Et ce n’est pas du bricolage émotionnel. C’est une posture professionnelle, fondée sur des techniques d’écoute, de reformulation, et sur la neutralité bienveillante. Moi, ça m’a tout de suite parlé.

On ne s’improvise pas médiatrice familiale

Même avec toute la bonne volonté du monde, on ne peut pas s’improviser médiatrice. Ce métier est réglementé, et pour l’exercer officiellement, il faut un diplôme d’État : le DEMF, Diplôme d’État de Médiateur Familial.

Et franchement, heureusement. Parce que ce qu’on apprend en formation, on ne l’invente pas tout seul. Il y a des cadres juridiques à maîtriser, des dynamiques familiales à comprendre, des outils à utiliser avec finesse.

Moi, j’ai été étonnée par la richesse du programme. Ce n’est pas une formation “juste théorique” : on travaille sur soi, sur notre posture, on s’entraîne à écouter sans projeter, à encadrer sans enfermer. C’est parfois inconfortable, mais toujours passionnant.

En quoi consiste vraiment la formation ?

La formation au DEMF dure 595 heures de théorie, plus 105 heures de stage. Elle se déroule souvent sur 2 ans, à temps partiel, ce qui permet de continuer à travailler à côté.

On y aborde des thèmes comme :

  • Le droit de la famille (indispensable pour ne pas dire de bêtise face à un couple en séparation)
  • La psychologie et la sociologie des relations familiales
  • La pratique de la médiation : outils, jeux de rôle, supervision
  • L’éthique, la posture de neutralité, la gestion des émotions

C’est intense, mais chaque module vous fait grandir, personnellement et professionnellement. Et le stage… c’est là que tout devient réel.

Est-ce que tout le monde peut y accéder ?

Pas tout à fait. Il faut en général avoir un niveau bac +2 dans un domaine en lien avec le social, l’éducatif, le juridique ou la psychologie. Mais il existe aussi une autre porte d’entrée : la VAE (validation des acquis de l’expérience). Si vous avez plusieurs années d’expérience dans la relation d’aide, vous pouvez faire valider vos compétences et intégrer la formation.

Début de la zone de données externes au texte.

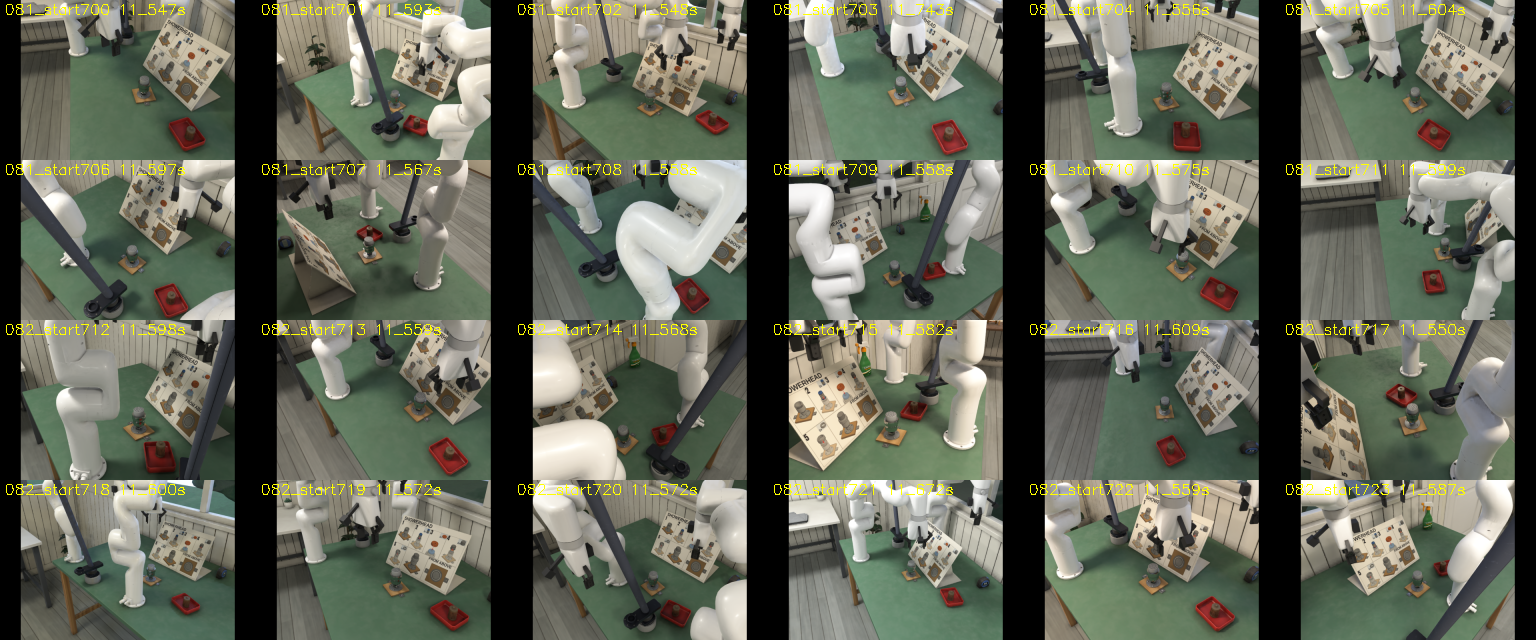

Dans tous les cas, il y a un entretien de sélection, et souvent un dossier à préparer. Ce qu’on attend, ce n’est pas un CV parfait, mais une vraie motivation, une maturité relationnelle, et une capacité à prendre du recul.

Où se former ? Et à quel prix ?

Il existe plusieurs organismes agréés : le CNAM, des universités, des centres de formation sociale (IRTS, IFOMENE, etc.). Certains proposent des formations dans toute la France, parfois même en partie à distance.

Côté coût, il faut compter entre 4 000 € et 7 000 € selon les lieux. C’est un investissement, oui, mais il existe des financements :

  • CPF
  • Pôle emploi
  • Plan de formation employeur
  • Fonds d’assurance formation si vous êtes indépendant(e)

Personnellement, j’ai pu faire financer une grande partie grâce à mon compte CPF et un complément de ma région.

Et après, on fait quoi avec ce diplôme ?

Les débouchés sont nombreux, surtout si vous êtes mobile. Vous pouvez travailler dans :

  • Des associations de médiation familiale, souvent en lien avec les CAF, tribunaux, ou services sociaux
  • Des collectivités locales, pour intervenir en prévention
  • En libéral, seul ou en réseau (de plus en plus fréquent)
  • Ou même en tant que formatrice, une fois expérimentée

C’est un métier où l’on peut évoluer, se spécialiser, créer son propre cadre. On peut intervenir dans des écoles, des structures associatives, proposer de la médiation intergénérationnelle, ou interculturelle. On n’est jamais enfermé dans une seule façon de faire.

Vous hésitez encore ?

Je vais être honnête : ce n’est pas une voie facile. Elle demande de l’engagement, de l’introspection, une vraie envie d’accompagner sans diriger. Mais c’est aussi un métier profondément humain, valorisant, et utile, là où les mots ont parfois disparu.

Si vous aimez écouter, faire du lien, et que vous avez envie de contribuer à quelque chose de plus apaisé, plus juste, cette formation pourrait être bien plus qu’un diplôme. Elle pourrait être un nouveau départ.

Et parfois, c’est tout ce qu’il faut pour changer de vie.